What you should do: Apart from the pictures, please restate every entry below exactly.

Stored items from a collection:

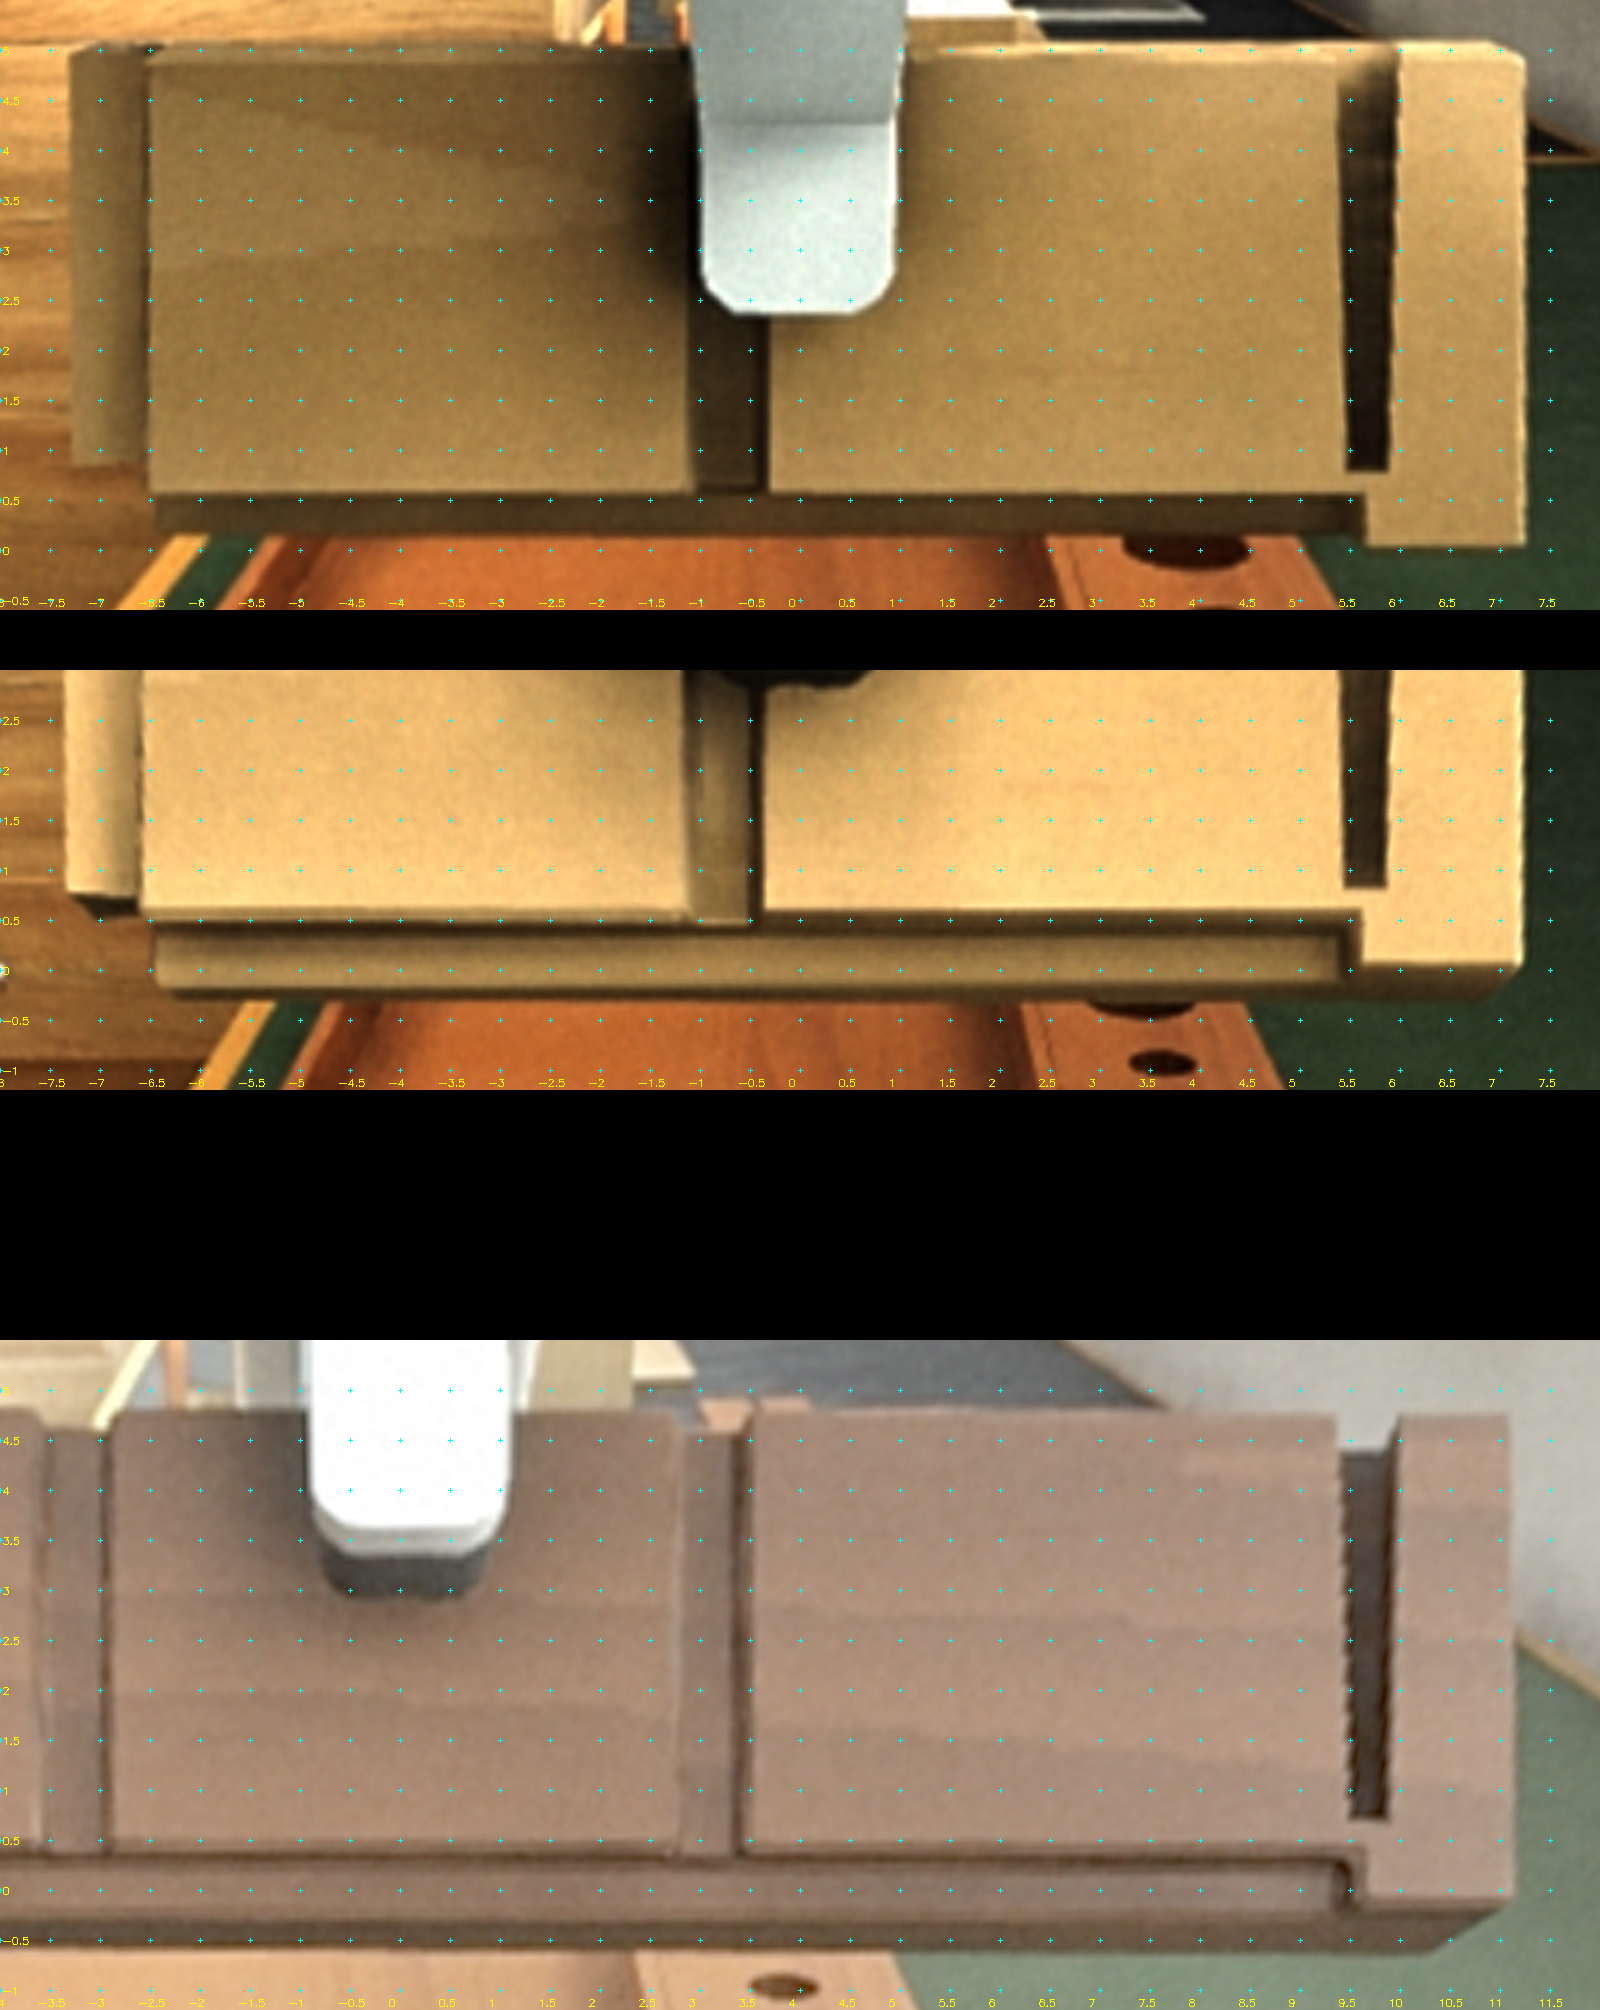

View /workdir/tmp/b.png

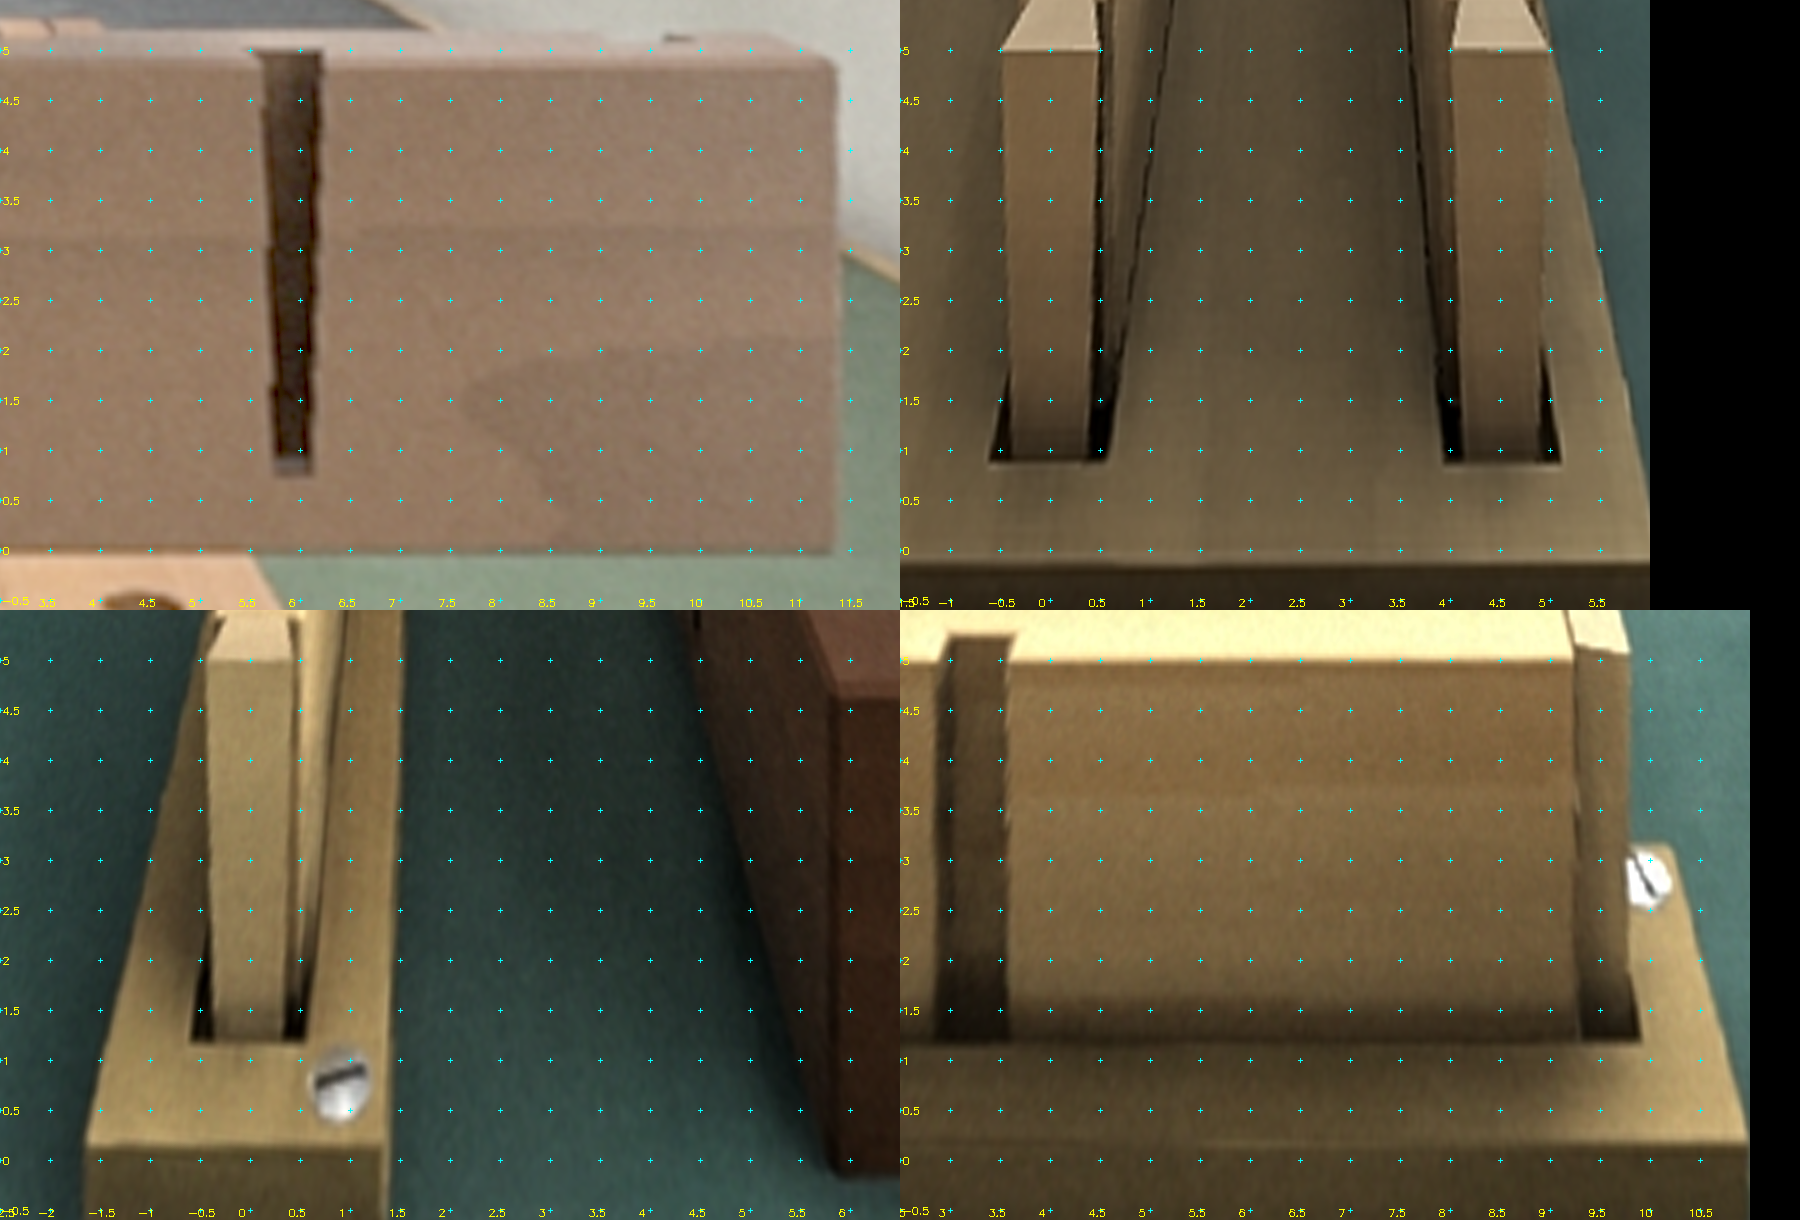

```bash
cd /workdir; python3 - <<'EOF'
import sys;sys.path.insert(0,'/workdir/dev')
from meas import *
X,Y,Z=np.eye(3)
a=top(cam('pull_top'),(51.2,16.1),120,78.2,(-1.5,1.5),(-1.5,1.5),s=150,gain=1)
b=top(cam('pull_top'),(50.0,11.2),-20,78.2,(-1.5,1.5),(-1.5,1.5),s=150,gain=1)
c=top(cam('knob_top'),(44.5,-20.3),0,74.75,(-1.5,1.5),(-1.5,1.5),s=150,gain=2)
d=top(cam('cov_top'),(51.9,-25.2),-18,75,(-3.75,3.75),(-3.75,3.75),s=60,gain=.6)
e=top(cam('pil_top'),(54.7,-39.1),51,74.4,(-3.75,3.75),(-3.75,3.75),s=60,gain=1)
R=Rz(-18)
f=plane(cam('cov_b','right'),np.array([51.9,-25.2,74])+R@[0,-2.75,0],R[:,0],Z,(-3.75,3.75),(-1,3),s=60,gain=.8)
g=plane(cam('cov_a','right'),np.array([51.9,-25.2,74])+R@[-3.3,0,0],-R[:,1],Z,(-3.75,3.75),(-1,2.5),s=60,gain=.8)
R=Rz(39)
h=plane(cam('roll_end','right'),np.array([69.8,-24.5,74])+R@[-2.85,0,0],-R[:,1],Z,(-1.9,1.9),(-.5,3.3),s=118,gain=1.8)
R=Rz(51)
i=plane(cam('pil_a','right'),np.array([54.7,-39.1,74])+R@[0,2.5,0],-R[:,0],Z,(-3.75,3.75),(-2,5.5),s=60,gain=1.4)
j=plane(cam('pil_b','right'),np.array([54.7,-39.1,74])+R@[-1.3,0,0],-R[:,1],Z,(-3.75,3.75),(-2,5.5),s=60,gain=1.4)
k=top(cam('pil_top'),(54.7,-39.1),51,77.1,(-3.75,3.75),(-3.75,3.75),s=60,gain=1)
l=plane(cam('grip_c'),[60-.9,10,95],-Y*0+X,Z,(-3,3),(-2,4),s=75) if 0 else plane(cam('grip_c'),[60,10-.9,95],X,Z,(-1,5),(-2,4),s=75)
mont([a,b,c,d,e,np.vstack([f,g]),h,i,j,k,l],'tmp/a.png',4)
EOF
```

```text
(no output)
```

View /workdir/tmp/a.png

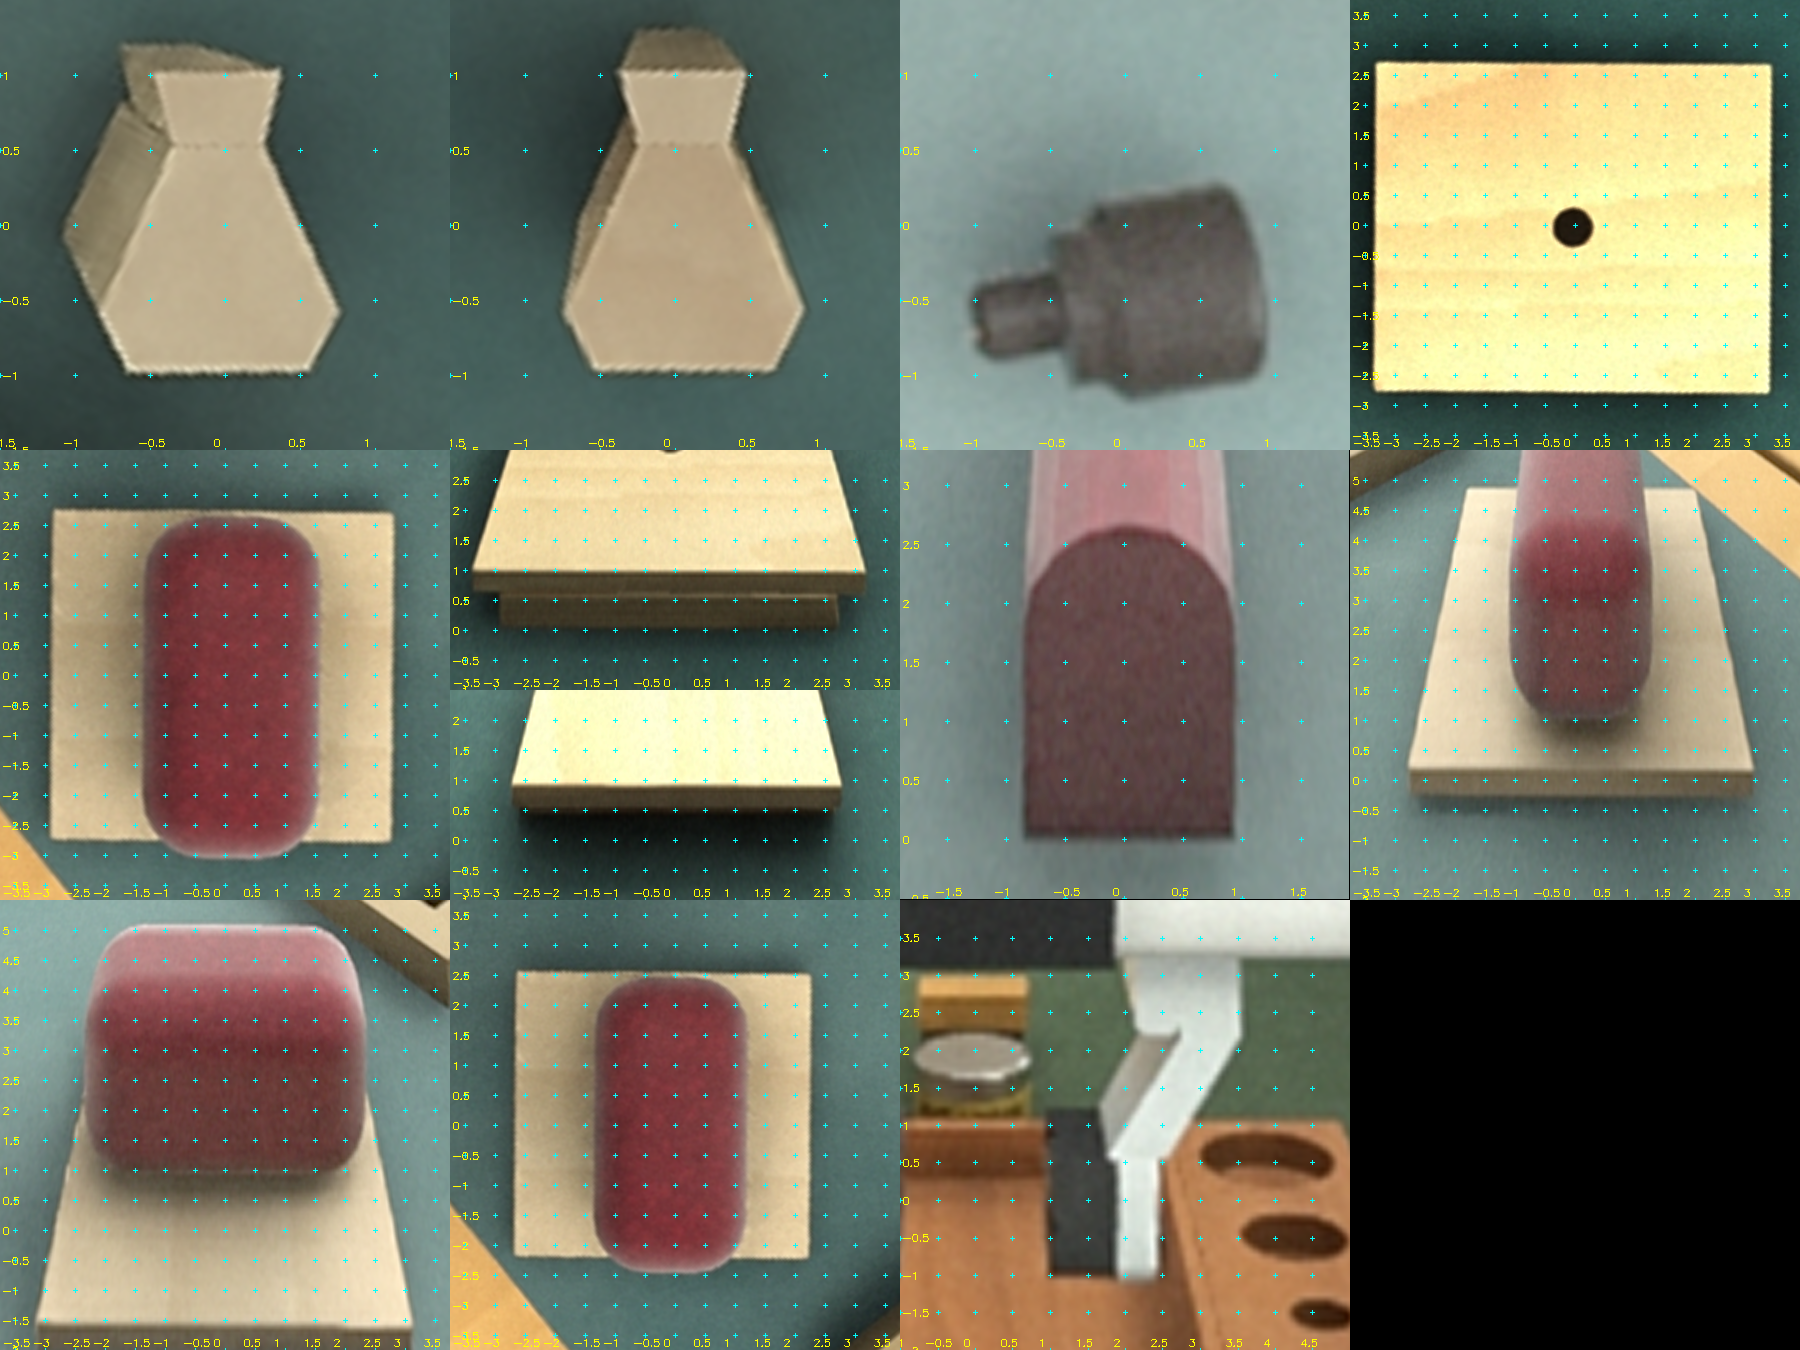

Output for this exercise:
View /workdir/tmp/b.png


```bash
cd /workdir; python3 - <<'EOF'
import sys;sys.path.insert(0,'/workdir/dev')
from meas import *
X,Y,Z=np.eye(3)
a=top(cam('pull_top'),(51.2,16.1),120,78.2,(-1.5,1.5),(-1.5,1.5),s=150,gain=1)
b=top(cam('pull_top'),(50.0,11.2),-20,78.2,(-1.5,1.5),(-1.5,1.5),s=150,gain=1)
c=top(cam('knob_top'),(44.5,-20.3),0,74.75,(-1.5,1.5),(-1.5,1.5),s=150,gain=2)
d=top(cam('cov_top'),(51.9,-25.2),-18,75,(-3.75,3.75),(-3.75,3.75),s=60,gain=.6)
e=top(cam('pil_top'),(54.7,-39.1),51,74.4,(-3.75,3.75),(-3.75,3.75),s=60,gain=1)
R=Rz(-18)
f=plane(cam('cov_b','right'),np.array([51.9,-25.2,74])+R@[0,-2.75,0],R[:,0],Z,(-3.75,3.75),(-1,3),s=60,gain=.8)
g=plane(cam('cov_a','right'),np.array([51.9,-25.2,74])+R@[-3.3,0,0],-R[:,1],Z,(-3.75,3.75),(-1,2.5),s=60,gain=.8)
R=Rz(39)
h=plane(cam('roll_end','right'),np.array([69.8,-24.5,74])+R@[-2.85,0,0],-R[:,1],Z,(-1.9,1.9),(-.5,3.3),s=118,gain=1.8)
R=Rz(51)
i=plane(cam('pil_a','right'),np.array([54.7,-39.1,74])+R@[0,2.5,0],-R[:,0],Z,(-3.75,3.75),(-2,5.5),s=60,gain=1.4)
j=plane(cam('pil_b','right'),np.array([54.7,-39.1,74])+R@[-1.3,0,0],-R[:,1],Z,(-3.75,3.75),(-2,5.5),s=60,gain=1.4)
k=top(cam('pil_top'),(54.7,-39.1),51,77.1,(-3.75,3.75),(-3.75,3.75),s=60,gain=1)
l=plane(cam('grip_c'),[60-.9,10,95],-Y*0+X,Z,(-3,3),(-2,4),s=75) if 0 else plane(cam('grip_c'),[60,10-.9,95],X,Z,(-1,5),(-2,4),s=75)
mont([a,b,c,d,e,np.vstack([f,g]),h,i,j,k,l],'tmp/a.png',4)
EOF
```

```text
(no output)
```

View /workdir/tmp/a.png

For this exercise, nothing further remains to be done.